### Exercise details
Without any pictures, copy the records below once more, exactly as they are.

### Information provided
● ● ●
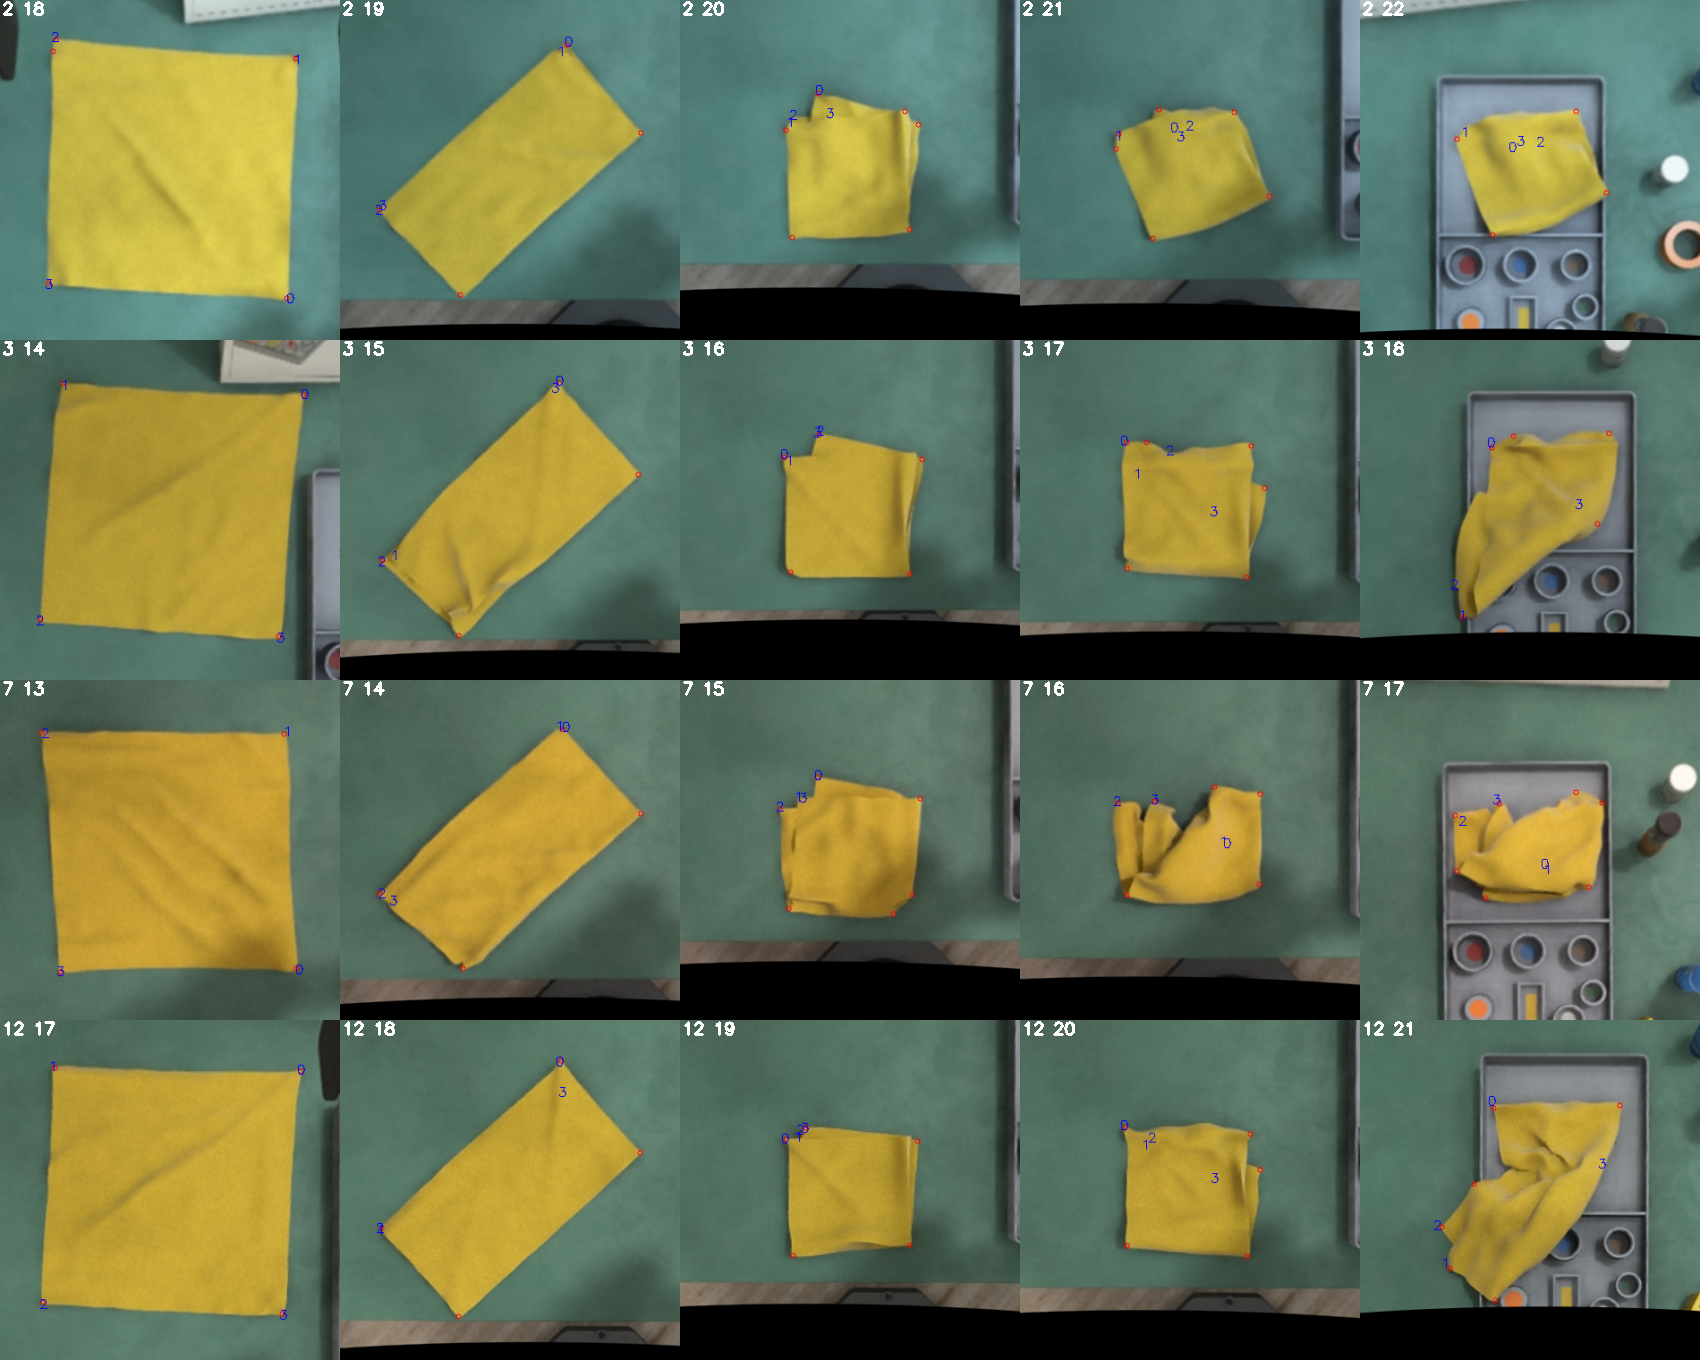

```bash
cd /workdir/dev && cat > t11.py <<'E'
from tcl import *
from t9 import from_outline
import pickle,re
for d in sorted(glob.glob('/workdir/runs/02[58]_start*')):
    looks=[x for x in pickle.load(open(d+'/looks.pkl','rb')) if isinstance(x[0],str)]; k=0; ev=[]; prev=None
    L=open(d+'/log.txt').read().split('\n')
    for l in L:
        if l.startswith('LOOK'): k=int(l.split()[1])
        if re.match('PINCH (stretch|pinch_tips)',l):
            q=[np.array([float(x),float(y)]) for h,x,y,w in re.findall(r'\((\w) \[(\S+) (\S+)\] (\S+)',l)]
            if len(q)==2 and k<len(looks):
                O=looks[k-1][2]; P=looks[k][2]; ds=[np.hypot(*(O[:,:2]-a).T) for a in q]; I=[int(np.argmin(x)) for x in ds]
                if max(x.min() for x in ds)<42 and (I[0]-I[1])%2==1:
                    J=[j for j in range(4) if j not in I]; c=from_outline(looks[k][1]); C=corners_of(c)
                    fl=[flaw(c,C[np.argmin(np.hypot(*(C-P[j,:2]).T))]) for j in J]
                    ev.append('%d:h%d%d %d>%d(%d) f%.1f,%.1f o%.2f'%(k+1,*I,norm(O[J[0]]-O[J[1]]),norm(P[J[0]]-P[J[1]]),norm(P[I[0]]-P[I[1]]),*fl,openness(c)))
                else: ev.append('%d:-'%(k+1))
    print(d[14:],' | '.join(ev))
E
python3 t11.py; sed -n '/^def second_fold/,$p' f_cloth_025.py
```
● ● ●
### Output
```bash
cd /workdir/dev && cat > t11.py <<'E'
from tcl import *
from t9 import from_outline
import pickle,re
for d in sorted(glob.glob('/workdir/runs/02[58]_start*')):
    looks=[x for x in pickle.load(open(d+'/looks.pkl','rb')) if isinstance(x[0],str)]; k=0; ev=[]; prev=None
    L=open(d+'/log.txt').read().split('\n')
    for l in L:
        if l.startswith('LOOK'): k=int(l.split()[1])
        if re.match('PINCH (stretch|pinch_tips)',l):
            q=[np.array([float(x),float(y)]) for h,x,y,w in re.findall(r'\((\w) \[(\S+) (\S+)\] (\S+)',l)]
            if len(q)==2 and k<len(looks):
                O=looks[k-1][2]; P=looks[k][2]; ds=[np.hypot(*(O[:,:2]-a).T) for a in q]; I=[int(np.argmin(x)) for x in ds]
                if max(x.min() for x in ds)<42 and (I[0]-I[1])%2==1:
                    J=[j for j in range(4) if j not in I]; c=from_outline(looks[k][1]); C=corners_of(c)
                    fl=[flaw(c,C[np.argmin(np.hypot(*(C-P[j,:2]).T))]) for j in J]
                    ev.append('%d:h%d%d %d>%d(%d) f%.1f,%.1f o%.2f'%(k+1,*I,norm(O[J[0]]-O[J[1]]),norm(P[J[0]]-P[J[1]]),norm(P[I[0]]-P[I[1]]),*fl,openness(c)))
                else: ev.append('%d:-'%(k+1))
    print(d[14:],' | '.join(ev))
E
python3 t11.py; sed -n '/^def second_fold/,$p' f_cloth_025.py
```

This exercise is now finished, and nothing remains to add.